Altering behaviour is ‘key to hitting energy targets’

Salford University's Retrofit 2012 conference this week concluded by focusing on the challenge of changing behaviour in the UK to achieve carbon reduction targets.

Around 350 delegates attended the second annual conference – the only major conference on reducing fuel poverty and making homes more energy-efficient – which brings together academics, the construction industry and the housing sector.

Delegates heard from Salford University's Prof Andy Steele, whose research concludes that while solutions to finance through the government's imminent Green Deal and technology are emerging, policy makers have yet to engage with the third key element in the retrofit challenge – human behaviour.

Prof Steele explained how innovations can actually work against energy and cost-reduction objectives. His research shows how residents in energy-efficient houses were more likely to take resource-inefficient baths rather showers, with the prevailing view that, as one said: "It doesn't matter, it's energy-efficient."

Another challenge is that expectation of personal comfort in the home had risen, with the public's definition of comfortable home temperature rising from 12ºC in 1970 to 17.3ºC in 2008.

Prof Steele told delegates that Government and industry should pay more attention to incentivising the public to save energy in the home. The public is disadvantaged, he said, by a lack of impartial information about how to save energy, and how they can make a difference to the macro problem of global warming.

"The link between home energy use and climate change can be disempowering," he said. "And how to save on energy costs is hardly a dinner table topic."

On the imminent Green Deal programme, James Walker, head of innovation for B&Q owner Kingfisher told delegates that if the government is to achieve its household retrofitting and carbon reduction targets, that the marketplace for the assessment and installation of home improvements will have to be opened up to the nation's small trades businesses.
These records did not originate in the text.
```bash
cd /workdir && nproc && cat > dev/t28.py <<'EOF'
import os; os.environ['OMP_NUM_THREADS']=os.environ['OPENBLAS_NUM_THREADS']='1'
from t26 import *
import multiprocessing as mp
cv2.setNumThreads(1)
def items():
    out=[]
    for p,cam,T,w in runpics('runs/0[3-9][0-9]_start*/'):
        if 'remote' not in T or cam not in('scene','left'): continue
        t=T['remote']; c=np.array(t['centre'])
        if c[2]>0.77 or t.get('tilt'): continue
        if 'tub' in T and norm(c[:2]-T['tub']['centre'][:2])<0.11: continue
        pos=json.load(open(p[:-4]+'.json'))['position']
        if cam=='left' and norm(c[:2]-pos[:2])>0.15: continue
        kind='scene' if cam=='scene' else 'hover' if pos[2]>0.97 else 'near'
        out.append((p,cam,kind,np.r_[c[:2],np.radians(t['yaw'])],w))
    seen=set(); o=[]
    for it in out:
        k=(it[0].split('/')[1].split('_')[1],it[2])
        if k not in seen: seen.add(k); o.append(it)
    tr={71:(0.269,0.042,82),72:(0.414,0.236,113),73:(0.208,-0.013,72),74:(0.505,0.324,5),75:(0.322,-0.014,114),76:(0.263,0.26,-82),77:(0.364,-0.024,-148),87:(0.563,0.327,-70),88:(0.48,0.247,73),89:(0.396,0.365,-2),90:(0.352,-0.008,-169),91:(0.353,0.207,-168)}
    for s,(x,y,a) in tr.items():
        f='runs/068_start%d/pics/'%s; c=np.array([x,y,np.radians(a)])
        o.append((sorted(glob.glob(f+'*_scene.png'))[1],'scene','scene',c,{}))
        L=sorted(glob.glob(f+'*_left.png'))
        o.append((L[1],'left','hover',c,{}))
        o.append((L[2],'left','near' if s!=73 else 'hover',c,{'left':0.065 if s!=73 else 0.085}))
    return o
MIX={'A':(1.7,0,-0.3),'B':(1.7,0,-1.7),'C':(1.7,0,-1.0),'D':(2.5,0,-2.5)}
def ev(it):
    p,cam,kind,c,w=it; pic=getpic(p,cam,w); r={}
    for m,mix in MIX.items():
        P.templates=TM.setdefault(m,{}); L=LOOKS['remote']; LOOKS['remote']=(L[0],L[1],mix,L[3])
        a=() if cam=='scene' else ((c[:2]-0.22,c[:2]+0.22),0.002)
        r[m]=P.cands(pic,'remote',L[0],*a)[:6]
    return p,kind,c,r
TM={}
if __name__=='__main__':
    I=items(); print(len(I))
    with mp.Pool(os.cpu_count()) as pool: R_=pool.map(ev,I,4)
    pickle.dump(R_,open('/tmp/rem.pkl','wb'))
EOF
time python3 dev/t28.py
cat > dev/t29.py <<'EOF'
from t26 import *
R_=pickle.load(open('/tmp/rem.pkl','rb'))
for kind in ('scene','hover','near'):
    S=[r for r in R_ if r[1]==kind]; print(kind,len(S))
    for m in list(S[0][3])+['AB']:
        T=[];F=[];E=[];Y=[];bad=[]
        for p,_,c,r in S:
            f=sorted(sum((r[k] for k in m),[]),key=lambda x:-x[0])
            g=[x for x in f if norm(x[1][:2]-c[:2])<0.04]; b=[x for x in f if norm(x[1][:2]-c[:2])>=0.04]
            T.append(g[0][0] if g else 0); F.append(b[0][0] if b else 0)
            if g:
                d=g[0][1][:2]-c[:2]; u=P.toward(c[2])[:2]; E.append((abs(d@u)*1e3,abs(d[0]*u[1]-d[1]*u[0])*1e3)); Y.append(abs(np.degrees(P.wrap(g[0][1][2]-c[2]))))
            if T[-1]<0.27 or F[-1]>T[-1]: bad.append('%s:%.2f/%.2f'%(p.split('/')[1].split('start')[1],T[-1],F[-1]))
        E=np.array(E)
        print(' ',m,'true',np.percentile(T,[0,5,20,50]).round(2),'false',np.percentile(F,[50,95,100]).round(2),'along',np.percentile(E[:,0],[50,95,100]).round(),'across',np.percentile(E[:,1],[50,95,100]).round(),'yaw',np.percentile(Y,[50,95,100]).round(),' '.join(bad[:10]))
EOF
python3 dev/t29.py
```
The numbers which the government need to deliver will need, he says, a diversity of providers beyond a few large companies.

Another keynote speaker, Brenda Boardman of the Environmental Change Institute at Oxford University, outlined a report titled Achieving Zero commissioned by Greenpeace. Its key recommendations included the need for the government to introduce progressively more challenging and legally-binding standards of energy efficiency for properties, based on Energy Performance Certificates, and the creation of Low Carbon Zones that target action on the worst homes, especially those occupied by the fuel poor.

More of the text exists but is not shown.